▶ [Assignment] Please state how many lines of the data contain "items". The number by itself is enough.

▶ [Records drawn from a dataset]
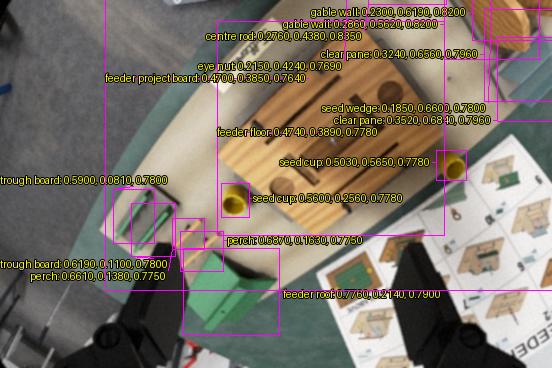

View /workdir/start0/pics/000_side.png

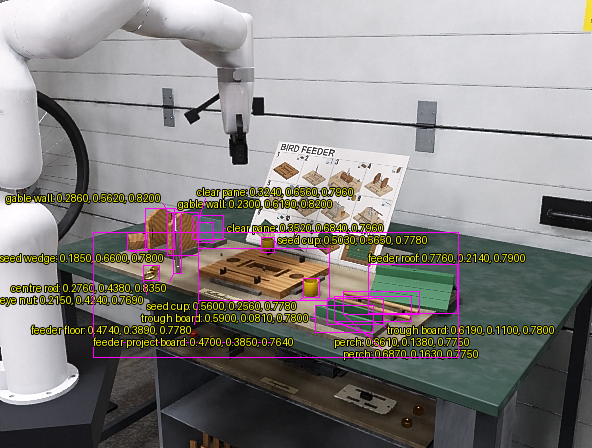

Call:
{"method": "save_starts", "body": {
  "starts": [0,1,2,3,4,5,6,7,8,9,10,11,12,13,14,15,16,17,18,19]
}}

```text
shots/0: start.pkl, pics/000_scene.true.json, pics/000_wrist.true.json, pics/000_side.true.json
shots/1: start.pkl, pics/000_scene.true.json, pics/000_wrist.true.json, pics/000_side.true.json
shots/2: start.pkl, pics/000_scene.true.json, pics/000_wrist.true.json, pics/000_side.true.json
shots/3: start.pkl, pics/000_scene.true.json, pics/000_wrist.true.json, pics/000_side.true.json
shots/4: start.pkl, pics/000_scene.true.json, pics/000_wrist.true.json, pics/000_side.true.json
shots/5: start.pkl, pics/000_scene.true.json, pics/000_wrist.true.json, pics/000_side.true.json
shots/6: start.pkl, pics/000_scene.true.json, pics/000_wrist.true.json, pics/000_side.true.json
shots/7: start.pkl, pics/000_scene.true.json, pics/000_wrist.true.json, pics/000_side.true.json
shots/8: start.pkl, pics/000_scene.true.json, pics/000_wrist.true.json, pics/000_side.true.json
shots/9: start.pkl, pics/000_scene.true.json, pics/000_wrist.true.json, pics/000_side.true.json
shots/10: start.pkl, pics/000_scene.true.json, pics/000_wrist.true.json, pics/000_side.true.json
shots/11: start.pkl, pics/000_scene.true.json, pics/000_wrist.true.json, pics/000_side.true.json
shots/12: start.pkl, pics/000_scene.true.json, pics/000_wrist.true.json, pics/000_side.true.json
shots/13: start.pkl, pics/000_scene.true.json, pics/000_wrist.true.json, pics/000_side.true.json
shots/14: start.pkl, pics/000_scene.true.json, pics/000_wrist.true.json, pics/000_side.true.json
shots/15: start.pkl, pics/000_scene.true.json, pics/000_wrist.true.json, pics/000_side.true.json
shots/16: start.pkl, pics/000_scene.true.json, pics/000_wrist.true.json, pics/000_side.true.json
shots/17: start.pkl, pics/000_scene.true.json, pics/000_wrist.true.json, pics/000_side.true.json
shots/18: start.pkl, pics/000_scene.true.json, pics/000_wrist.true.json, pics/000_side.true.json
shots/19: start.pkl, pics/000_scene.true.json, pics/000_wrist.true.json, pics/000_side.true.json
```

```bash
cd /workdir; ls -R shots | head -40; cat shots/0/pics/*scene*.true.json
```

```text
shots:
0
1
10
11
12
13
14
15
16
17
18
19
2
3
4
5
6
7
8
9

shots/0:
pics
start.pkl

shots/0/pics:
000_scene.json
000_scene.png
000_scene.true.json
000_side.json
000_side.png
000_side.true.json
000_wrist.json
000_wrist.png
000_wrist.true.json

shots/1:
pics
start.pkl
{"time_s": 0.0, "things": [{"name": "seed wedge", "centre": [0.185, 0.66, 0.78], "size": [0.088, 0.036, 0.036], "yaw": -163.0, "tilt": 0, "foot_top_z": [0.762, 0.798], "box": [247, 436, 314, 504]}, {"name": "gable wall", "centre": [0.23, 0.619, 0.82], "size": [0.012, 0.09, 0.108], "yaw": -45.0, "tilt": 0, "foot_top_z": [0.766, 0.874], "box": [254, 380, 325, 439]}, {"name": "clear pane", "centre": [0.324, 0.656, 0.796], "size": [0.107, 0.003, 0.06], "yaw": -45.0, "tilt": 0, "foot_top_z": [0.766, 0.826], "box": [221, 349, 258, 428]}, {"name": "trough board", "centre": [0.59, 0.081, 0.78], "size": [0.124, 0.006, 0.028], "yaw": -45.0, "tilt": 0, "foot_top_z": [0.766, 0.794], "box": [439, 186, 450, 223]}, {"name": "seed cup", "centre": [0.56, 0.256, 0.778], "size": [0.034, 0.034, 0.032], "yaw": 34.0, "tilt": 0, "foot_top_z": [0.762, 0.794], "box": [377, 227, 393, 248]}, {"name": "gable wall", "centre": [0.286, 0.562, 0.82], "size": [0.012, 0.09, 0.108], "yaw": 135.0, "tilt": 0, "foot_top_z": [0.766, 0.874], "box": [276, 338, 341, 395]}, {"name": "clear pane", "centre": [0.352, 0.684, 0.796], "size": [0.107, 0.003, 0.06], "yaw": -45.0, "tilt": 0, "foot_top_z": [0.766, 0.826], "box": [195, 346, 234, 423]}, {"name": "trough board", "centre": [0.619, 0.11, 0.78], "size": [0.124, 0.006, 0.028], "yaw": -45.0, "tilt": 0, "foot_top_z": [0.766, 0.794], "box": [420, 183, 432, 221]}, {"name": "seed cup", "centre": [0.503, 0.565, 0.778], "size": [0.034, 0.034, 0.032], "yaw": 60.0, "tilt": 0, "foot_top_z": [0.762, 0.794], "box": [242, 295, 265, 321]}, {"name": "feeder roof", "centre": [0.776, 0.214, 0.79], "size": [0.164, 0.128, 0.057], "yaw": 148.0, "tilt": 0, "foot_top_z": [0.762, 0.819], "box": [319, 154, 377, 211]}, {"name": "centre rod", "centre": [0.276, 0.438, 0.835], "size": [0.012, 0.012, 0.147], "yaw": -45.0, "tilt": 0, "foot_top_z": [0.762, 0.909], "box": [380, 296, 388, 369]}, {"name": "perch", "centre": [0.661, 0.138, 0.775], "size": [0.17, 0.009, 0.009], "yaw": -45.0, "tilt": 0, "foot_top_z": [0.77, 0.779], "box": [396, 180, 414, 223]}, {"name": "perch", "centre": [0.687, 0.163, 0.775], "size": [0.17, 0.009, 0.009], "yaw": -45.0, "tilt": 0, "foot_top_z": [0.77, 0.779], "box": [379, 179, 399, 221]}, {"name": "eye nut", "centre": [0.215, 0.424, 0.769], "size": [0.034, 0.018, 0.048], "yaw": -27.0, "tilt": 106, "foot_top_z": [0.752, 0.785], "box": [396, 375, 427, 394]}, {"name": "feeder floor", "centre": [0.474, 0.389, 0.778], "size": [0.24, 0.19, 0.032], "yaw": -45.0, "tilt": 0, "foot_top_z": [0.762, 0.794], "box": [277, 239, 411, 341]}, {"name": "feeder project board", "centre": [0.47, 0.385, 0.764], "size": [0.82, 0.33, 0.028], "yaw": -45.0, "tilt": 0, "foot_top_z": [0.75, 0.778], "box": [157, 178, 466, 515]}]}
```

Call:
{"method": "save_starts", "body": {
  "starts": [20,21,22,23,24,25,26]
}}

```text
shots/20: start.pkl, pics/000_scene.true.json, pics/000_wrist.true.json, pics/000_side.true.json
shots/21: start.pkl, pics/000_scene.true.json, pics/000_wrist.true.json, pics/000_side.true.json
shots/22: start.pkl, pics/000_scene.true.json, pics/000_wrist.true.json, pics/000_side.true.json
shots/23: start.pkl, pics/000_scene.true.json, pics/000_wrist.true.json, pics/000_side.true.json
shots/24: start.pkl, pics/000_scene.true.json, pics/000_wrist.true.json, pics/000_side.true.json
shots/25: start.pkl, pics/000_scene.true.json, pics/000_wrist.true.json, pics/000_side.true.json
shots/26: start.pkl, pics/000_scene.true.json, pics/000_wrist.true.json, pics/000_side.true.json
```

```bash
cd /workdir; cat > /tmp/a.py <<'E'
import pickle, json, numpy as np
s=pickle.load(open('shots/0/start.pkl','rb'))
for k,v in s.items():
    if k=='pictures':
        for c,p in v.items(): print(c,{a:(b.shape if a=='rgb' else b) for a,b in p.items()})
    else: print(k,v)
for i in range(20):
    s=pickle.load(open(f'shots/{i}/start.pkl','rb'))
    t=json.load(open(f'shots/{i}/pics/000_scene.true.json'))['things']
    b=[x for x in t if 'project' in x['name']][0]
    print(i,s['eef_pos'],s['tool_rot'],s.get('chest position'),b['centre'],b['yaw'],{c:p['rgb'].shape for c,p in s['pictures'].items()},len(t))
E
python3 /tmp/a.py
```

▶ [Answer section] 3